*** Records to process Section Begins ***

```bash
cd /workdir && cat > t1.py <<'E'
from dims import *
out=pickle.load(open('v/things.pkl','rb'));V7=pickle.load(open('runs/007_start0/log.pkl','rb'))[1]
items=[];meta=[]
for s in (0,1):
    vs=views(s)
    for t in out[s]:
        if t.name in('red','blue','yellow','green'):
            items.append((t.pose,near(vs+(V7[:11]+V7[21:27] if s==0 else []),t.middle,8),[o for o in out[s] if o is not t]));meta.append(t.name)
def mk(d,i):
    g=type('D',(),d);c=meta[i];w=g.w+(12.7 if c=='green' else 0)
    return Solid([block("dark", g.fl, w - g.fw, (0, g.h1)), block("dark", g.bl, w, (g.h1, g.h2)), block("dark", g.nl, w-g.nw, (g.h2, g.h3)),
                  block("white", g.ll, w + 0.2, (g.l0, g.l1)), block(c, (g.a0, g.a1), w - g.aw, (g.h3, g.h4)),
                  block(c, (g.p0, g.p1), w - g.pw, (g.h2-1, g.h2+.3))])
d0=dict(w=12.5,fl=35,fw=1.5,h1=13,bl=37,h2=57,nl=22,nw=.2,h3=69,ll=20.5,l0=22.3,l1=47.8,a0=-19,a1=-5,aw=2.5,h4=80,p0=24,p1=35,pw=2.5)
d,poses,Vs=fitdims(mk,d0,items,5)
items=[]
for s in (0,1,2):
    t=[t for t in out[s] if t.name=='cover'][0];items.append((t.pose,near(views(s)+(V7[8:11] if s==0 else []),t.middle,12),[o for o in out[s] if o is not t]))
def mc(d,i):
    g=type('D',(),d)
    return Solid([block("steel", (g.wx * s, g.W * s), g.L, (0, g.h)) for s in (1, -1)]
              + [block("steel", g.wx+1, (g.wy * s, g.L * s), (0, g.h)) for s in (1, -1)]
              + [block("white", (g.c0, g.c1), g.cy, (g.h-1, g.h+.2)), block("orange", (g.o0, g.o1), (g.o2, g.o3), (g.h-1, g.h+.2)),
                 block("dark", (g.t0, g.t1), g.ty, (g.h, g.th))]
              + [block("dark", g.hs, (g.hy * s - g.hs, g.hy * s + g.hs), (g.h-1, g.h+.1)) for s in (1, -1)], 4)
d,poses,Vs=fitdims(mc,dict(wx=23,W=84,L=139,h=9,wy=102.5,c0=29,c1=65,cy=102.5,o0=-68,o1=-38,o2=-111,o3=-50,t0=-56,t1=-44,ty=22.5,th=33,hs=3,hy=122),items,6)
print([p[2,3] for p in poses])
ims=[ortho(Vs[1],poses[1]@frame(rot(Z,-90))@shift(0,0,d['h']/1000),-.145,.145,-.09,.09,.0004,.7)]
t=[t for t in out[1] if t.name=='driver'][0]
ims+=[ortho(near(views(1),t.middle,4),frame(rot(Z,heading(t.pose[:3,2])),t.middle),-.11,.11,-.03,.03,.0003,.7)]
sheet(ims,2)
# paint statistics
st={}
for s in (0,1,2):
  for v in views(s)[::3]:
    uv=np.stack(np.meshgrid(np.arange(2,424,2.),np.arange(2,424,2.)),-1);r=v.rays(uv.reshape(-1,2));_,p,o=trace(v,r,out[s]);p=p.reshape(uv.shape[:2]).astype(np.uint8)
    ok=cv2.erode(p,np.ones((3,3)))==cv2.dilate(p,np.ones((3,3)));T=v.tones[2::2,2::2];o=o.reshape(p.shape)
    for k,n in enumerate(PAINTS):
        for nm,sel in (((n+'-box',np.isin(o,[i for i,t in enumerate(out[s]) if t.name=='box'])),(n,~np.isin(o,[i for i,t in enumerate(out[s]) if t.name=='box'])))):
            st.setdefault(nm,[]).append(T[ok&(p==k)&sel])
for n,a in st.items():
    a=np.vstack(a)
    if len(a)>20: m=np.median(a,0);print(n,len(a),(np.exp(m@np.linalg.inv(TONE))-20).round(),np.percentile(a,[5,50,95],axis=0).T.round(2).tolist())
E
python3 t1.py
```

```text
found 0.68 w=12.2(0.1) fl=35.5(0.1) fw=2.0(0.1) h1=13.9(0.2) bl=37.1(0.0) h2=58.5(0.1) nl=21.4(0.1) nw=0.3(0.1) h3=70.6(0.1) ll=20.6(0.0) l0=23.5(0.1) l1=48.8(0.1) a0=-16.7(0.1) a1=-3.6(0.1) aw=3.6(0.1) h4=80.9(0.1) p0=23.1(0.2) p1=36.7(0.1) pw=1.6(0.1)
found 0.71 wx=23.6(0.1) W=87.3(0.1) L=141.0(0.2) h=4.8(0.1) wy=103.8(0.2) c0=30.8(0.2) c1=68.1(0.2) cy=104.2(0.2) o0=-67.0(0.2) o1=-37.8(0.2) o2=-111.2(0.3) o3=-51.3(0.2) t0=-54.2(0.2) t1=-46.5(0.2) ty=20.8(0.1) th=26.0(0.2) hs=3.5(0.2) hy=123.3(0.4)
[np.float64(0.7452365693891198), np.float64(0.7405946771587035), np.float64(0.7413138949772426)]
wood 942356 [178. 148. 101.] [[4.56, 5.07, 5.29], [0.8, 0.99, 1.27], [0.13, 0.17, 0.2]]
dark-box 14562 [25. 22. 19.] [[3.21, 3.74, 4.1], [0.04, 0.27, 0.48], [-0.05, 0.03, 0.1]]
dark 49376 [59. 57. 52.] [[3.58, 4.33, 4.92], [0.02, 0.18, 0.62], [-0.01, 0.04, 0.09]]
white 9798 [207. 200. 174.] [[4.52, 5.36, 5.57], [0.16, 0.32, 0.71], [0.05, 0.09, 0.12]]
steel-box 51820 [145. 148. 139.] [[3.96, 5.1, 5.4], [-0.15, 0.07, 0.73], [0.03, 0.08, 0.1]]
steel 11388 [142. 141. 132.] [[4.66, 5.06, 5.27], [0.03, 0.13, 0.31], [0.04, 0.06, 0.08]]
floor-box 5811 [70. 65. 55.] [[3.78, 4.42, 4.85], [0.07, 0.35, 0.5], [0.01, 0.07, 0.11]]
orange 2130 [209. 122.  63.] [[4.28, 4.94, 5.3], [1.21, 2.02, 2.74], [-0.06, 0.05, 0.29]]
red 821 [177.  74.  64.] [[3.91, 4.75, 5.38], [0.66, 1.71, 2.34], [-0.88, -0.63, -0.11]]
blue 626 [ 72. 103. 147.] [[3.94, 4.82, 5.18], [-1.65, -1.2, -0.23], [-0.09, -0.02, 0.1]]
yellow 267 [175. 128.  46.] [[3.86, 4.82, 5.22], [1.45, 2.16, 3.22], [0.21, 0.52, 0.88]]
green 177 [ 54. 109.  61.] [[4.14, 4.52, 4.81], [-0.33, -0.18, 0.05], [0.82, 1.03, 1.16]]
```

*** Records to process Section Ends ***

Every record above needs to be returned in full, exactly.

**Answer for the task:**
```bash
cd /workdir && cat > t1.py <<'E'
from dims import *
out=pickle.load(open('v/things.pkl','rb'));V7=pickle.load(open('runs/007_start0/log.pkl','rb'))[1]
items=[];meta=[]
for s in (0,1):
    vs=views(s)
    for t in out[s]:
        if t.name in('red','blue','yellow','green'):
            items.append((t.pose,near(vs+(V7[:11]+V7[21:27] if s==0 else []),t.middle,8),[o for o in out[s] if o is not t]));meta.append(t.name)
def mk(d,i):
    g=type('D',(),d);c=meta[i];w=g.w+(12.7 if c=='green' else 0)
    return Solid([block("dark", g.fl, w - g.fw, (0, g.h1)), block("dark", g.bl, w, (g.h1, g.h2)), block("dark", g.nl, w-g.nw, (g.h2, g.h3)),
                  block("white", g.ll, w + 0.2, (g.l0, g.l1)), block(c, (g.a0, g.a1), w - g.aw, (g.h3, g.h4)),
                  block(c, (g.p0, g.p1), w - g.pw, (g.h2-1, g.h2+.3))])
d0=dict(w=12.5,fl=35,fw=1.5,h1=13,bl=37,h2=57,nl=22,nw=.2,h3=69,ll=20.5,l0=22.3,l1=47.8,a0=-19,a1=-5,aw=2.5,h4=80,p0=24,p1=35,pw=2.5)
d,poses,Vs=fitdims(mk,d0,items,5)
items=[]
for s in (0,1,2):
    t=[t for t in out[s] if t.name=='cover'][0];items.append((t.pose,near(views(s)+(V7[8:11] if s==0 else []),t.middle,12),[o for o in out[s] if o is not t]))
def mc(d,i):
    g=type('D',(),d)
    return Solid([block("steel", (g.wx * s, g.W * s), g.L, (0, g.h)) for s in (1, -1)]
              + [block("steel", g.wx+1, (g.wy * s, g.L * s), (0, g.h)) for s in (1, -1)]
              + [block("white", (g.c0, g.c1), g.cy, (g.h-1, g.h+.2)), block("orange", (g.o0, g.o1), (g.o2, g.o3), (g.h-1, g.h+.2)),
                 block("dark", (g.t0, g.t1), g.ty, (g.h, g.th))]
              + [block("dark", g.hs, (g.hy * s - g.hs, g.hy * s + g.hs), (g.h-1, g.h+.1)) for s in (1, -1)], 4)
d,poses,Vs=fitdims(mc,dict(wx=23,W=84,L=139,h=9,wy=102.5,c0=29,c1=65,cy=102.5,o0=-68,o1=-38,o2=-111,o3=-50,t0=-56,t1=-44,ty=22.5,th=33,hs=3,hy=122),items,6)
print([p[2,3] for p in poses])
ims=[ortho(Vs[1],poses[1]@frame(rot(Z,-90))@shift(0,0,d['h']/1000),-.145,.145,-.09,.09,.0004,.7)]
t=[t for t in out[1] if t.name=='driver'][0]
ims+=[ortho(near(views(1),t.middle,4),frame(rot(Z,heading(t.pose[:3,2])),t.middle),-.11,.11,-.03,.03,.0003,.7)]
sheet(ims,2)
# paint statistics
st={}
for s in (0,1,2):
  for v in views(s)[::3]:
    uv=np.stack(np.meshgrid(np.arange(2,424,2.),np.arange(2,424,2.)),-1);r=v.rays(uv.reshape(-1,2));_,p,o=trace(v,r,out[s]);p=p.reshape(uv.shape[:2]).astype(np.uint8)
    ok=cv2.erode(p,np.ones((3,3)))==cv2.dilate(p,np.ones((3,3)));T=v.tones[2::2,2::2];o=o.reshape(p.shape)
    for k,n in enumerate(PAINTS):
        for nm,sel in (((n+'-box',np.isin(o,[i for i,t in enumerate(out[s]) if t.name=='box'])),(n,~np.isin(o,[i for i,t in enumerate(out[s]) if t.name=='box'])))):
            st.setdefault(nm,[]).append(T[ok&(p==k)&sel])
for n,a in st.items():
    a=np.vstack(a)
    if len(a)>20: m=np.median(a,0);print(n,len(a),(np.exp(m@np.linalg.inv(TONE))-20).round(),np.percentile(a,[5,50,95],axis=0).T.round(2).tolist())
E
python3 t1.py
```

```text
found 0.68 w=12.2(0.1) fl=35.5(0.1) fw=2.0(0.1) h1=13.9(0.2) bl=37.1(0.0) h2=58.5(0.1) nl=21.4(0.1) nw=0.3(0.1) h3=70.6(0.1) ll=20.6(0.0) l0=23.5(0.1) l1=48.8(0.1) a0=-16.7(0.1) a1=-3.6(0.1) aw=3.6(0.1) h4=80.9(0.1) p0=23.1(0.2) p1=36.7(0.1) pw=1.6(0.1)
found 0.71 wx=23.6(0.1) W=87.3(0.1) L=141.0(0.2) h=4.8(0.1) wy=103.8(0.2) c0=30.8(0.2) c1=68.1(0.2) cy=104.2(0.2) o0=-67.0(0.2) o1=-37.8(0.2) o2=-111.2(0.3) o3=-51.3(0.2) t0=-54.2(0.2) t1=-46.5(0.2) ty=20.8(0.1) th=26.0(0.2) hs=3.5(0.2) hy=123.3(0.4)
[np.float64(0.7452365693891198), np.float64(0.7405946771587035), np.float64(0.7413138949772426)]
wood 942356 [178. 148. 101.] [[4.56, 5.07, 5.29], [0.8, 0.99, 1.27], [0.13, 0.17, 0.2]]
dark-box 14562 [25. 22. 19.] [[3.21, 3.74, 4.1], [0.04, 0.27, 0.48], [-0.05, 0.03, 0.1]]
dark 49376 [59. 57. 52.] [[3.58, 4.33, 4.92], [0.02, 0.18, 0.62], [-0.01, 0.04, 0.09]]
white 9798 [207. 200. 174.] [[4.52, 5.36, 5.57], [0.16, 0.32, 0.71], [0.05, 0.09, 0.12]]
steel-box 51820 [145. 148. 139.] [[3.96, 5.1, 5.4], [-0.15, 0.07, 0.73], [0.03, 0.08, 0.1]]
steel 11388 [142. 141. 132.] [[4.66, 5.06, 5.27], [0.03, 0.13, 0.31], [0.04, 0.06, 0.08]]
floor-box 5811 [70. 65. 55.] [[3.78, 4.42, 4.85], [0.07, 0.35, 0.5], [0.01, 0.07, 0.11]]
orange 2130 [209. 122.  63.] [[4.28, 4.94, 5.3], [1.21, 2.02, 2.74], [-0.06, 0.05, 0.29]]
red 821 [177.  74.  64.] [[3.91, 4.75, 5.38], [0.66, 1.71, 2.34], [-0.88, -0.63, -0.11]]
blue 626 [ 72. 103. 147.] [[3.94, 4.82, 5.18], [-1.65, -1.2, -0.23], [-0.09, -0.02, 0.1]]
yellow 267 [175. 128.  46.] [[3.86, 4.82, 5.22], [1.45, 2.16, 3.22], [0.21, 0.52, 0.88]]
green 177 [ 54. 109.  61.] [[4.14, 4.52, 4.81], [-0.33, -0.18, 0.05], [0.82, 1.03, 1.16]]
```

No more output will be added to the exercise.